No parent should ever have to see that, and it’s understand­able that Byrne’s surviving family are now distraught at the collapse of the trial on murder and firearms offences of 26-year-old Patrick Hutch at the Special Criminal Court.

Hutch was not accused of being the actual killer, but it was claimed that he was the man photograph­ed running from the hotel, carrying a gun while pulling off a female wig.

It was the State’s contention that he was part of a “shared intention” to murder the dead man in what senior prosecutor Sean Gillane told the court was a “resourced, carefully planned, targeted attack” carried out “with perfect callousnes­s to a prone man”.

That trial began last year, but heard only four days of evidence.
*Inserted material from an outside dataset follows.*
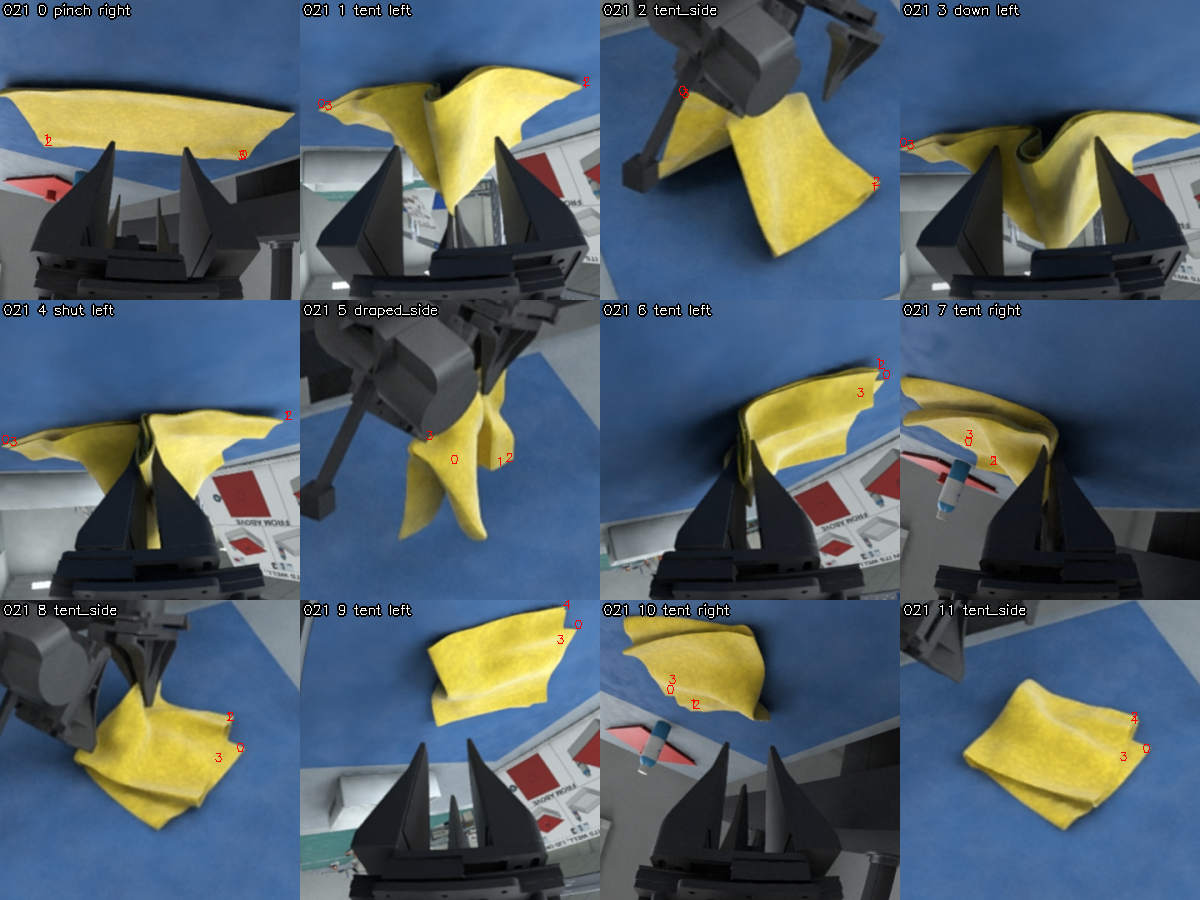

It finally collapsed for good last week when it was decided that “the prosecutio­n is not in a position to lead evidence on a number of evidential topics” due mainly to the death last year of the leading investigat­ing detective.

Patrick Hutch is now expected to leave the country, if he hasn’t already, for his own safety, meaning that no one is now facing charges for David Byrne’s murder, and, without fresh evidence, it’s unlikely that anyone will again.

The man in the flat cap pictured running away from the scene alongside the man in a wig was Kevin Murray, a former republican prisoner from Northern Ireland. The gardai obtained a European Arrest Warrant for his extraditio­n in 2016, but it couldn’t be completed as he was deemed too ill to stand trial.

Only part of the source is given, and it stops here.